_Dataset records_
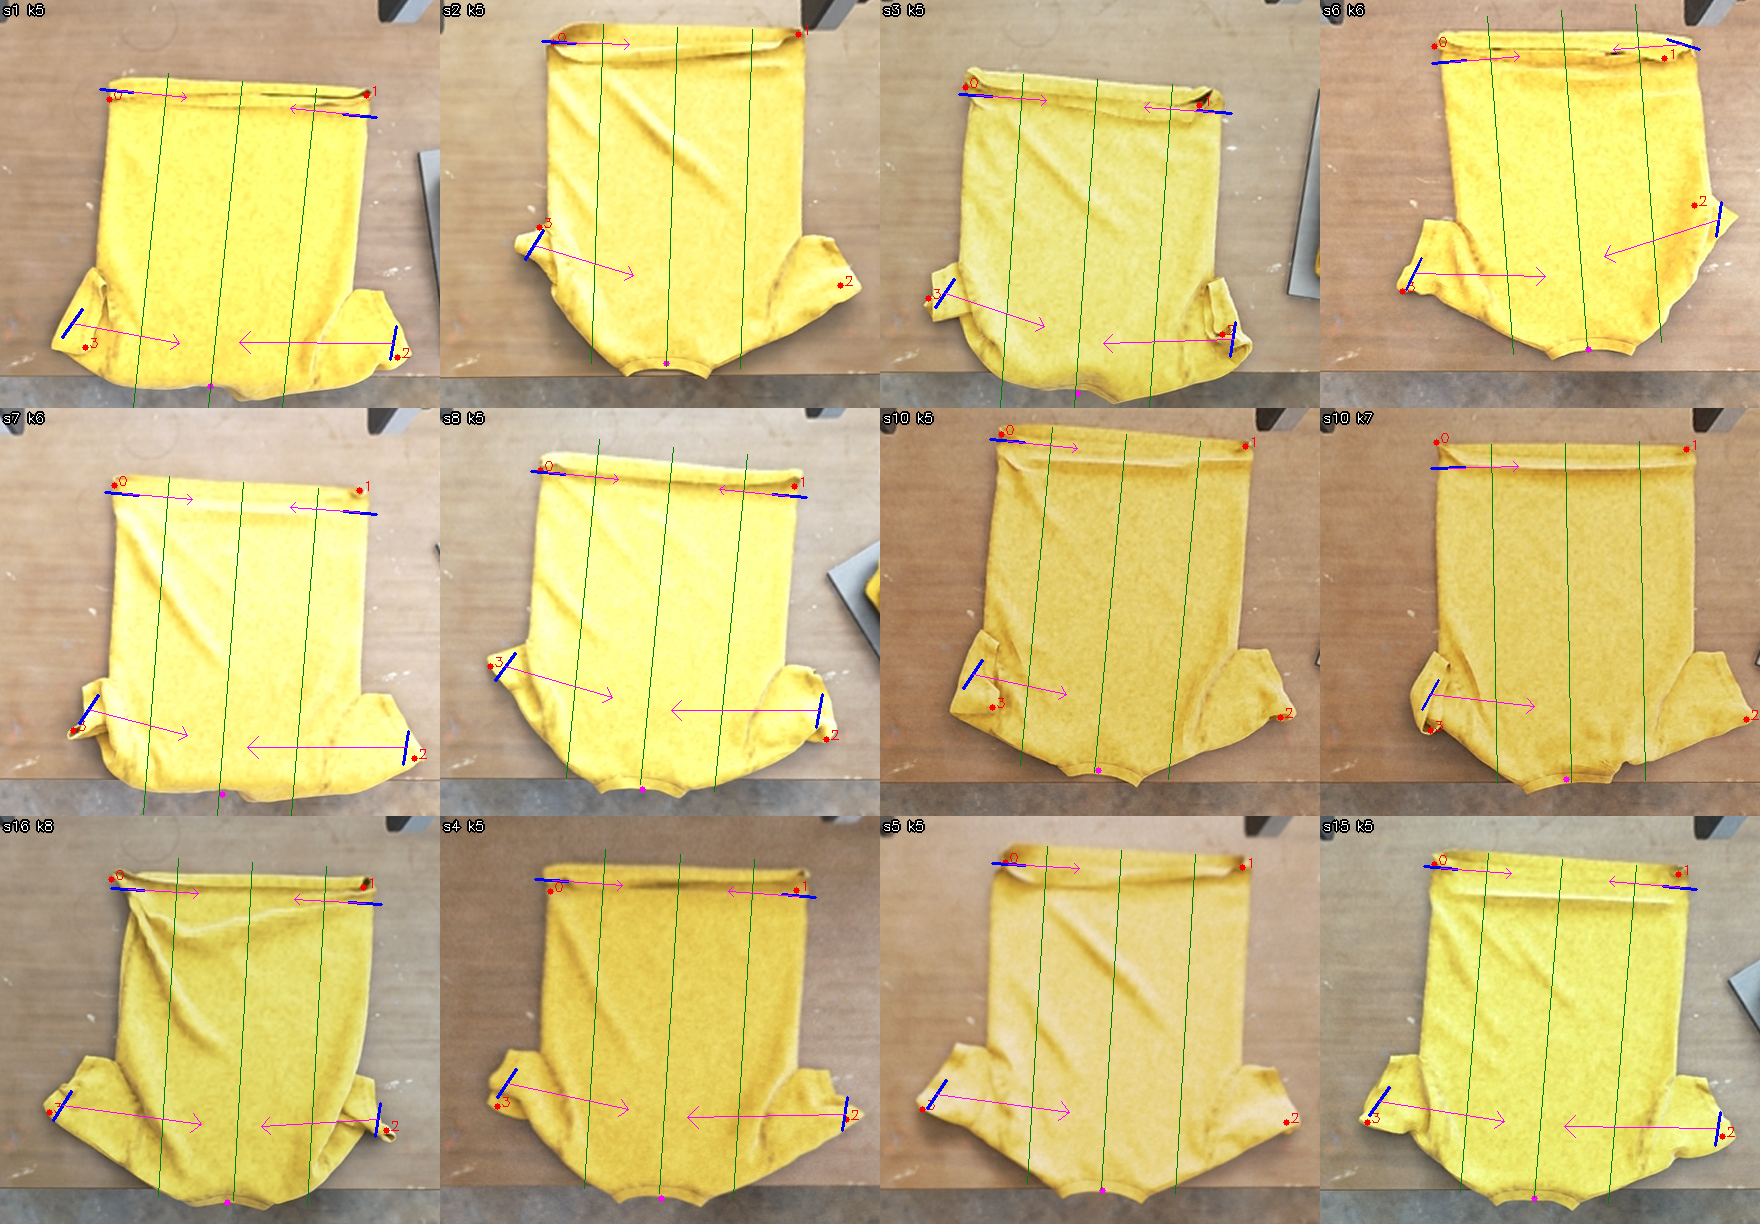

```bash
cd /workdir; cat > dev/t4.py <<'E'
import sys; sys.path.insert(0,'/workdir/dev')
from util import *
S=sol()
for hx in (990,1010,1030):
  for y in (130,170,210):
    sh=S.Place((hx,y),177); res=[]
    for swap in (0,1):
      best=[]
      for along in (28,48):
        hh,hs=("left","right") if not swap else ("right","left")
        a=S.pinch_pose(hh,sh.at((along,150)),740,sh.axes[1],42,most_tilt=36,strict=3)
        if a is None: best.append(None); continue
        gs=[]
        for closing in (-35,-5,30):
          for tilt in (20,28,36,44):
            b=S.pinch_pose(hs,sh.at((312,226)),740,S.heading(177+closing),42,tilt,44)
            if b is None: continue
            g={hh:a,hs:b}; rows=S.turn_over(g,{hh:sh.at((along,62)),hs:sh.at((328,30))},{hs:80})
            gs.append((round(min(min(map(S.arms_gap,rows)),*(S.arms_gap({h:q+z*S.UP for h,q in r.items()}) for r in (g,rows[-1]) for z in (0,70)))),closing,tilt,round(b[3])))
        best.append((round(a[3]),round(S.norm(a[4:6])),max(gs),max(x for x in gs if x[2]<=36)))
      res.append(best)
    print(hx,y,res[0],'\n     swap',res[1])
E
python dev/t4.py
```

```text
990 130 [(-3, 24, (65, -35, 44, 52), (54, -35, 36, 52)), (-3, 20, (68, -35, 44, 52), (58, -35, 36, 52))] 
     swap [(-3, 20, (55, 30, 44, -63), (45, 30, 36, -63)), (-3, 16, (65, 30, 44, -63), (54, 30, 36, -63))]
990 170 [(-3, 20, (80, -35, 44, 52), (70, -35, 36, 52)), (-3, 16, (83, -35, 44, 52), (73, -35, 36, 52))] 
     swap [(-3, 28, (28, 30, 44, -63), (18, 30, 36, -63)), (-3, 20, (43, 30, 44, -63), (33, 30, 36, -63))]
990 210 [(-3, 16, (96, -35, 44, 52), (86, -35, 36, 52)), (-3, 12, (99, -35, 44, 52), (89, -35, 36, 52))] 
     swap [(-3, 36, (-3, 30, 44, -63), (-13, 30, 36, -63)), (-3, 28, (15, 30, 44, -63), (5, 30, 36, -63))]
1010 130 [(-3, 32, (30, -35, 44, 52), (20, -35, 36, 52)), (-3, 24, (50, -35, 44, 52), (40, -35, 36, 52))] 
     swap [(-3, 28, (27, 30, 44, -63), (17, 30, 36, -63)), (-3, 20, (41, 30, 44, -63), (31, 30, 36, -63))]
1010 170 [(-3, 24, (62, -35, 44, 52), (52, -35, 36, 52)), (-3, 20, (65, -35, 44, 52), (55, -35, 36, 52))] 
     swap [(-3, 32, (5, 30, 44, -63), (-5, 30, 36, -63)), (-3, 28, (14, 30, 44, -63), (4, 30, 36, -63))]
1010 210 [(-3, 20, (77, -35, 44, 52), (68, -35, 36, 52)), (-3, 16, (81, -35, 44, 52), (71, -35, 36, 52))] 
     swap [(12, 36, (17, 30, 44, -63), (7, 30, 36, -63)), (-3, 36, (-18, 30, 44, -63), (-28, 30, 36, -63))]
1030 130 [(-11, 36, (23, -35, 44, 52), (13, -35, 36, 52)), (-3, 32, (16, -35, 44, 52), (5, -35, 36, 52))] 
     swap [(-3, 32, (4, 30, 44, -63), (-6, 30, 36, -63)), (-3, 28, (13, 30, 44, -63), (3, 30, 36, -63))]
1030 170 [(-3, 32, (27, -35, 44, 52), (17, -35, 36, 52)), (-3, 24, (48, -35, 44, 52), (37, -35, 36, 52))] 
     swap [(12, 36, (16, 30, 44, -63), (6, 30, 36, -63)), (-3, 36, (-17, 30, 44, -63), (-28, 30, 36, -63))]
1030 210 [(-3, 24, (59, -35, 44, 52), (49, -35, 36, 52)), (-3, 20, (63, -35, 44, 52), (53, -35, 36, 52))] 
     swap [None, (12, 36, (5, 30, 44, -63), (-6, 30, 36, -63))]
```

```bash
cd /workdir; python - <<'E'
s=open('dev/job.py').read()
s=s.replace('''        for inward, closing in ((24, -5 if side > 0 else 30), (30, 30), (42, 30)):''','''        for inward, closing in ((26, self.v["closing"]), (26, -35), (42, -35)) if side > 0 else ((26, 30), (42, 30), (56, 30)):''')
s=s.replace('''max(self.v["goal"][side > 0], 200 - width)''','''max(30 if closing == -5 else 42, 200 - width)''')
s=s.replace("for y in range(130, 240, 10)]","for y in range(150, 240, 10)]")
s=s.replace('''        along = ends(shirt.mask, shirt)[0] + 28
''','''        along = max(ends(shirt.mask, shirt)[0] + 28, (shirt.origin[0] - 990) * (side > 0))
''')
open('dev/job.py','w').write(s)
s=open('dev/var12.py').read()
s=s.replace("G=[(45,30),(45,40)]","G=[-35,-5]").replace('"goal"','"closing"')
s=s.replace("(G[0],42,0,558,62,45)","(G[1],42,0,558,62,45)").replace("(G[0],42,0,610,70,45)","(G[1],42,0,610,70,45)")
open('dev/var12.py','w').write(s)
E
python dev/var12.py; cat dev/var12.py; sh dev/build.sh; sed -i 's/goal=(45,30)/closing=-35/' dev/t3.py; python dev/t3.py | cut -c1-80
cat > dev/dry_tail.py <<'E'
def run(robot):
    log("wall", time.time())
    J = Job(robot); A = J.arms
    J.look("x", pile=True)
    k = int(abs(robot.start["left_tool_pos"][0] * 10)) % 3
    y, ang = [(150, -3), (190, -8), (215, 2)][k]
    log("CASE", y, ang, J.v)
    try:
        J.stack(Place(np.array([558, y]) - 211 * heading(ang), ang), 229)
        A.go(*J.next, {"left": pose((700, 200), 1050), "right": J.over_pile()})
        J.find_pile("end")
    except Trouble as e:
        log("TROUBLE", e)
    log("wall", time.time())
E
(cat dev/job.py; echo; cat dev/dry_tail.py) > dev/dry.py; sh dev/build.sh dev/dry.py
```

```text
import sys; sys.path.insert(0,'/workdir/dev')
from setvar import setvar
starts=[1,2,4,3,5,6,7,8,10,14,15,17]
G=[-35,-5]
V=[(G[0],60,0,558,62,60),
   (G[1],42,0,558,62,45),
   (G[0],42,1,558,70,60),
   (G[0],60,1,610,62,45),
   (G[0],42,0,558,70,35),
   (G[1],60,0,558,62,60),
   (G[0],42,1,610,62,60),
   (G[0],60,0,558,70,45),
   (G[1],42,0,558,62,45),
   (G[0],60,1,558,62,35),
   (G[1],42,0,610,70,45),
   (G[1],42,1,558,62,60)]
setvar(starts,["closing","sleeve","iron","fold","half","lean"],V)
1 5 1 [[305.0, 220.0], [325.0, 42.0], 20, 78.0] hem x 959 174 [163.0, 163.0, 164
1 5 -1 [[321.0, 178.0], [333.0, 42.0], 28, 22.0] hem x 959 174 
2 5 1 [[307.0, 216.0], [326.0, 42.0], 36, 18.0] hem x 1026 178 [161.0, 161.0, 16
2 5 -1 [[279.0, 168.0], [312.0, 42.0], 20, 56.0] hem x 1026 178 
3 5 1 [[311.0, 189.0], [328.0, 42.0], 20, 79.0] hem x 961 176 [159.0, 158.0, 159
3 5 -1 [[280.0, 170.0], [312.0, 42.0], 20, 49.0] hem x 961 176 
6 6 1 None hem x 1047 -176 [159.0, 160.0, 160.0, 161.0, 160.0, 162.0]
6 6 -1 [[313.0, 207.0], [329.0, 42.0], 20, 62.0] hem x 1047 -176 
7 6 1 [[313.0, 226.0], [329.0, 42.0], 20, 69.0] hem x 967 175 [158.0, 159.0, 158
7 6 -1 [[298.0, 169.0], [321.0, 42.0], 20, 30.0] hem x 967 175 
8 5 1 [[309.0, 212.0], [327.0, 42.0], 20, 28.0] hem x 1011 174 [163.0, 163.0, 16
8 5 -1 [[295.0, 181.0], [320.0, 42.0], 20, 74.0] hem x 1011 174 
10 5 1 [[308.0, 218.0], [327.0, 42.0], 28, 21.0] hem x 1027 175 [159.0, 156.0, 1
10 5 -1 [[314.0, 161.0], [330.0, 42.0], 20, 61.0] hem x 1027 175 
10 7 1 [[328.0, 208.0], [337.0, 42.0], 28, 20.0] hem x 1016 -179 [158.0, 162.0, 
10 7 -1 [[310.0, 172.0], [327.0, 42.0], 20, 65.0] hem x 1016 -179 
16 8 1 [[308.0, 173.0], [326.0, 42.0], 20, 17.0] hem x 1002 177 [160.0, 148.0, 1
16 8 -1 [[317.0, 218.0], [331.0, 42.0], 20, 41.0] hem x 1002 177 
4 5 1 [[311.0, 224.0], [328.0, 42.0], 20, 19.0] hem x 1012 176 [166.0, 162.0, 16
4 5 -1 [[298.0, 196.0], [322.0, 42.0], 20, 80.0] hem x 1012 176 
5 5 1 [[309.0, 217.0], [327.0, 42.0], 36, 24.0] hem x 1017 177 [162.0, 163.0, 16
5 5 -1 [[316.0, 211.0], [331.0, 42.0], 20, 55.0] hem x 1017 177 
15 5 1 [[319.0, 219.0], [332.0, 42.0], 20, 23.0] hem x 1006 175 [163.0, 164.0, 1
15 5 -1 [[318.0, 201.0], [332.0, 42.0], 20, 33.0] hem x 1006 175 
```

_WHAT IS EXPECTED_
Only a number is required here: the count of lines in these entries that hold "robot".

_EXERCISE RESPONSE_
3